Chapter III
Allen Dulles & the Coup Factory — Iran, Guatemala, Congo
1953 — 1961
Allen Dulles
DULLES, Allen Welsh — Director of Central Intelligence 1953–1961. Longest-serving DCI. Architect of the covert action era. Fired by Kennedy after Bay of Pigs.

Allen Welsh Dulles served as DCI from 1953 to 1961 — longer than any other director. His CIA was the most powerful intelligence organization in world history, with an annual budget larger than many nations' total defense spending, an army of case officers in every capital, and a charter so elastic it could justify almost anything.

Dulles believed — and Eisenhower agreed — that covert action was cheaper than war. Why fight a communist government when you could simply replace it? The theory was tested twice in 1953 and 1954, with spectacular results — and consequences that still reverberate today.

Iran 1953 Guatemala 1954 Congo 1960 Indonesia 1958 $2.8M spent in Iran Mob hired in Tehran
Operation Ajax / Boot
Iran — August 1953

Iran's democratically elected Prime Minister Mohammad Mosaddegh had nationalized the Anglo-Iranian Oil Company (today BP). The CIA and MI6 hired street mobs, bribed military officers, and staged fake communist protests to justify a coup. Mosaddegh was arrested. Shah Reza Pahlavi returned to power. Iran's oil went back to Western companies. Twenty-five years later, the Shah was overthrown in an Islamic revolution that the CIA had not predicted — and which created the Islamic Republic of Iran.

Operation PBSUCCESS
Guatemala — 1954

President Jacobo Árbenz had redistributed land from the United Fruit Company (in which CIA Director Dulles and Secretary of State John Foster Dulles had financial interests). CIA trained a 480-man exile army in Honduras, dropped bombs on Guatemala City, and broadcast false radio reports of a massive invasion. Árbenz panicked and fled. The CIA installed Colonel Castillo Armas — who immediately reversed land reform and began a list of 70,000 "subversives" to be watched. A 36-year civil war followed.

Plan Lumumba / Prop-Congo
Congo — 1960–1961

Patrice Lumumba, the Congo's first elected Prime Minister, appealed to the Soviet Union for help expelling Belgian troops. Eisenhower approved a CIA plan to assassinate him. CIA station chief Larry Devlin received a vial of poison to put in Lumumba's food or toothbrush. In the event, Lumumba was captured and executed by Congolese rivals — but CIA assets facilitated the handover. 30 years of dictatorship under Mobutu Sese Seko followed.

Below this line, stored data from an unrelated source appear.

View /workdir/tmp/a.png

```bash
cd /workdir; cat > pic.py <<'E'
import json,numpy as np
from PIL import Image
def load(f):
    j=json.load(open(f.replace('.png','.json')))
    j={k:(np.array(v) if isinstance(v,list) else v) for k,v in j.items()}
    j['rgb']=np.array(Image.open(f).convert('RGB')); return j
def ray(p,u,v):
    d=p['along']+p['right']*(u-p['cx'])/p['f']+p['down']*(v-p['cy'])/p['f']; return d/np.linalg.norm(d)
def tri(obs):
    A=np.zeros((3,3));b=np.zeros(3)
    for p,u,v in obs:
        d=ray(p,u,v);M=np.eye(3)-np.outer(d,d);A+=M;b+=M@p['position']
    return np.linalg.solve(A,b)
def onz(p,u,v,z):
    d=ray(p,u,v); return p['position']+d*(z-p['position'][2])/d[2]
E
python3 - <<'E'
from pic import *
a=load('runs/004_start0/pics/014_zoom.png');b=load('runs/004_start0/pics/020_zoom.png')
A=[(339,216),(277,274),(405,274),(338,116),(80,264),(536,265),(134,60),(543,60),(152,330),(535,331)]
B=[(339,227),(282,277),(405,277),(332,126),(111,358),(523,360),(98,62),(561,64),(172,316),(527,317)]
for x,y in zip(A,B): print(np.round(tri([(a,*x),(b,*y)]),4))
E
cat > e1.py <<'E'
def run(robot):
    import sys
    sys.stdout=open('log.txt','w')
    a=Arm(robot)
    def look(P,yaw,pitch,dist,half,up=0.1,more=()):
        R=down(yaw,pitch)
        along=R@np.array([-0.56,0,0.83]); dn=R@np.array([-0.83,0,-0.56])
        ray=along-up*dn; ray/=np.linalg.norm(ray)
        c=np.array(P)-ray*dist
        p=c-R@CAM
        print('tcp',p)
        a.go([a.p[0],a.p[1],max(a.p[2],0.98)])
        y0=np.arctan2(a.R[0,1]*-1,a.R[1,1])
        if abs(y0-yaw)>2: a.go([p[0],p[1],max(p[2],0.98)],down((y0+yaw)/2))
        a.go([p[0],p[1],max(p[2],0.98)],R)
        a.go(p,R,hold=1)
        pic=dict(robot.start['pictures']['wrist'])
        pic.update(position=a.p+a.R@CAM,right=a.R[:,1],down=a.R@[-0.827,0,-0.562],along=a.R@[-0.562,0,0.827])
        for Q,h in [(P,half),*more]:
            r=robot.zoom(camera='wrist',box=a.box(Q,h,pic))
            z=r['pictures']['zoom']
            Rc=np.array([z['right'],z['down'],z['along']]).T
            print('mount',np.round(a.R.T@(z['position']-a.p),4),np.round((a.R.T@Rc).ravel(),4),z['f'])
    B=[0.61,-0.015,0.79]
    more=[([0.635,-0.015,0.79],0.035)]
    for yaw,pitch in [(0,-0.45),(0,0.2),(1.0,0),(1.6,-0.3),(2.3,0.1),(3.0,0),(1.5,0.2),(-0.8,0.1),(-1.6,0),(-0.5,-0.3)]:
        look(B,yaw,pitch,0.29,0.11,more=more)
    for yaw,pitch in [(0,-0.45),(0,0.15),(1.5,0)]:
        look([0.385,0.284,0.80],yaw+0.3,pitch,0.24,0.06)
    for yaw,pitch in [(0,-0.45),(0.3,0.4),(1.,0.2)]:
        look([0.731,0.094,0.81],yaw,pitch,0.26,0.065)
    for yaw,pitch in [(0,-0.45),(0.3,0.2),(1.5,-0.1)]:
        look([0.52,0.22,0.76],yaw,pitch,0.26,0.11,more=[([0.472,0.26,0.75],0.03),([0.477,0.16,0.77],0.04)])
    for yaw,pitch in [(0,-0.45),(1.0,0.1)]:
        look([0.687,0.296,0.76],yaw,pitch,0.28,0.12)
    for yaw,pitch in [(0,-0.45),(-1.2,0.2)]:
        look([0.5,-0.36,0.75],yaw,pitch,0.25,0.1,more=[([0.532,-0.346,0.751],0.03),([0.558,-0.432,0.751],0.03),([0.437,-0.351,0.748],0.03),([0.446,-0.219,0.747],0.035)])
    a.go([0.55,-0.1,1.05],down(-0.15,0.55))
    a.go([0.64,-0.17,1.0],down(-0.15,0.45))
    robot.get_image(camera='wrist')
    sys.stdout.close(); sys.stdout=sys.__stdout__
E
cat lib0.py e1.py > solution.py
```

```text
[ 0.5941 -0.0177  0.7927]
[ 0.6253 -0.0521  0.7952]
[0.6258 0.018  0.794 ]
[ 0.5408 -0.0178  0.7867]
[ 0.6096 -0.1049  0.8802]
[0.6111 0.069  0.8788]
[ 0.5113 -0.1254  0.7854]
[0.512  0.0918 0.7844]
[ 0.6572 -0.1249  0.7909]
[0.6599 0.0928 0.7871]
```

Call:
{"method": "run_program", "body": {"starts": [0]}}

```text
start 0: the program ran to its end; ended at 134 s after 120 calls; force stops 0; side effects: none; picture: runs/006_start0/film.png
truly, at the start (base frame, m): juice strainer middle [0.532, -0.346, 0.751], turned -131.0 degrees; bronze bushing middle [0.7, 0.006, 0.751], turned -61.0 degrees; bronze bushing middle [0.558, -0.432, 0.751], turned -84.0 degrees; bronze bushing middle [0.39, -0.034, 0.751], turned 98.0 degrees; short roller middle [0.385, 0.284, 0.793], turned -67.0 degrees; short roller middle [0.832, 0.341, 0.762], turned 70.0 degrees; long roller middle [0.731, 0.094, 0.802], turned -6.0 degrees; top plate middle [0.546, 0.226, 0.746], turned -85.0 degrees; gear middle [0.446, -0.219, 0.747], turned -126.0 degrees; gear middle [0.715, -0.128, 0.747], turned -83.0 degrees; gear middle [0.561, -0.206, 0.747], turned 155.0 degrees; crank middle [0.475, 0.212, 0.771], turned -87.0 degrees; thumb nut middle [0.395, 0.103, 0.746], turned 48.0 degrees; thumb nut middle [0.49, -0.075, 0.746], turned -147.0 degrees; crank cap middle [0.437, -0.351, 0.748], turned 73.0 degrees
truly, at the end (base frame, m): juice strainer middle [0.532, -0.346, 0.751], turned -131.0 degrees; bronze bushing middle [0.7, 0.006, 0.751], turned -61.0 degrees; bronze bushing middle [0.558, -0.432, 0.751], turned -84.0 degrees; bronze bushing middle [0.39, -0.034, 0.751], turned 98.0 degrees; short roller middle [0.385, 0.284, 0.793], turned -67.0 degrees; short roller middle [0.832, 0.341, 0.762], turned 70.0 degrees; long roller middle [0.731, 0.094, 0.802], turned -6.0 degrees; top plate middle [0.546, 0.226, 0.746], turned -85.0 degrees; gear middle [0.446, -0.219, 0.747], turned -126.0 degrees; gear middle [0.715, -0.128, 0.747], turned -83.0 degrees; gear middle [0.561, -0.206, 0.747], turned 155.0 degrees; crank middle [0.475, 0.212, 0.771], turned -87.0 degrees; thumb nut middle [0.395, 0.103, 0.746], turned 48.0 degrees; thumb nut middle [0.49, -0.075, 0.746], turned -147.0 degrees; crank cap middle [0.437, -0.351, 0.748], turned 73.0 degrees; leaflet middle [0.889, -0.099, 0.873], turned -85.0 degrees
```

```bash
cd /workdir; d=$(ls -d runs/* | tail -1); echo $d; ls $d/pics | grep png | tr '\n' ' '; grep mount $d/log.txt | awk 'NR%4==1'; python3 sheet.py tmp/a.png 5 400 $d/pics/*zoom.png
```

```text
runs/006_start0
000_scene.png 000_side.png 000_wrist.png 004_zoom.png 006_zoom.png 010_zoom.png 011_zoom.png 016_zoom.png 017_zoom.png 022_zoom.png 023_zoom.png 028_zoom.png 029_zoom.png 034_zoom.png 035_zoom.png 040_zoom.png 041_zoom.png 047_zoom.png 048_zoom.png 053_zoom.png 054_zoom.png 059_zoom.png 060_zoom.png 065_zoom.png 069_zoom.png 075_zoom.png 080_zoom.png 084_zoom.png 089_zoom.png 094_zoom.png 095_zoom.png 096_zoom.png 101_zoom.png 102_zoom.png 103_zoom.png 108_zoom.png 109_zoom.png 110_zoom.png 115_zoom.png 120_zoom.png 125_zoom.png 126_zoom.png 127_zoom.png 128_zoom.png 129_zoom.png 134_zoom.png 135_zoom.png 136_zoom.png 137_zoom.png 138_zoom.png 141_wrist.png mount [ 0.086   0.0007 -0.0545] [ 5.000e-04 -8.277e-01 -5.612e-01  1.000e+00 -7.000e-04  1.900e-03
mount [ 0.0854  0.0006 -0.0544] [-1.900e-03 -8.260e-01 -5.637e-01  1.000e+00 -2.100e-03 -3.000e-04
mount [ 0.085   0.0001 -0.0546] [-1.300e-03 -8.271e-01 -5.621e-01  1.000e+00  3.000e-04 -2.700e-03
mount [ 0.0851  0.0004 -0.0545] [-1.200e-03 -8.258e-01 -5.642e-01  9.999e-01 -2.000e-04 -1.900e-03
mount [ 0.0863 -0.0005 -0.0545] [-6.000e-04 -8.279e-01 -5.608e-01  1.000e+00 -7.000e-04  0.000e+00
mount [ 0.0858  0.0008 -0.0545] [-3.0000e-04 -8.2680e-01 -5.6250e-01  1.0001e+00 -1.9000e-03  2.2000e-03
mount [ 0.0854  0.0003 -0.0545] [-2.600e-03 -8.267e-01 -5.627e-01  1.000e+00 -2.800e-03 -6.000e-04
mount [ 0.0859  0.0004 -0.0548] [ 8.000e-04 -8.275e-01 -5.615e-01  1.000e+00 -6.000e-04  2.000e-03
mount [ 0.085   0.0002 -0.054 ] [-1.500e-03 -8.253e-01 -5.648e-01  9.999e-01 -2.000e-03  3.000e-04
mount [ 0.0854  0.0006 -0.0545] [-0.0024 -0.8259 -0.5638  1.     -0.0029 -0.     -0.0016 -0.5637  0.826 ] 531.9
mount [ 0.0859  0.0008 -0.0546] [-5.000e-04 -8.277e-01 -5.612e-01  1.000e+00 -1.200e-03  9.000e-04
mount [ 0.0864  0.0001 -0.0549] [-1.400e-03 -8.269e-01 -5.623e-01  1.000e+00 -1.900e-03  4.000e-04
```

Operation PBFORTUNE / Arbenz II
Indonesia — 1957–1958

CIA armed, funded, and trained rebel Indonesian colonels in an attempt to overthrow President Sukarno. CIA pilots flew bombing missions. When CIA pilot Allen Lawrence Pope was shot down and captured with evidence of US involvement, Eisenhower had publicly denied any US role just days earlier. The operation was abandoned. Sukarno survived.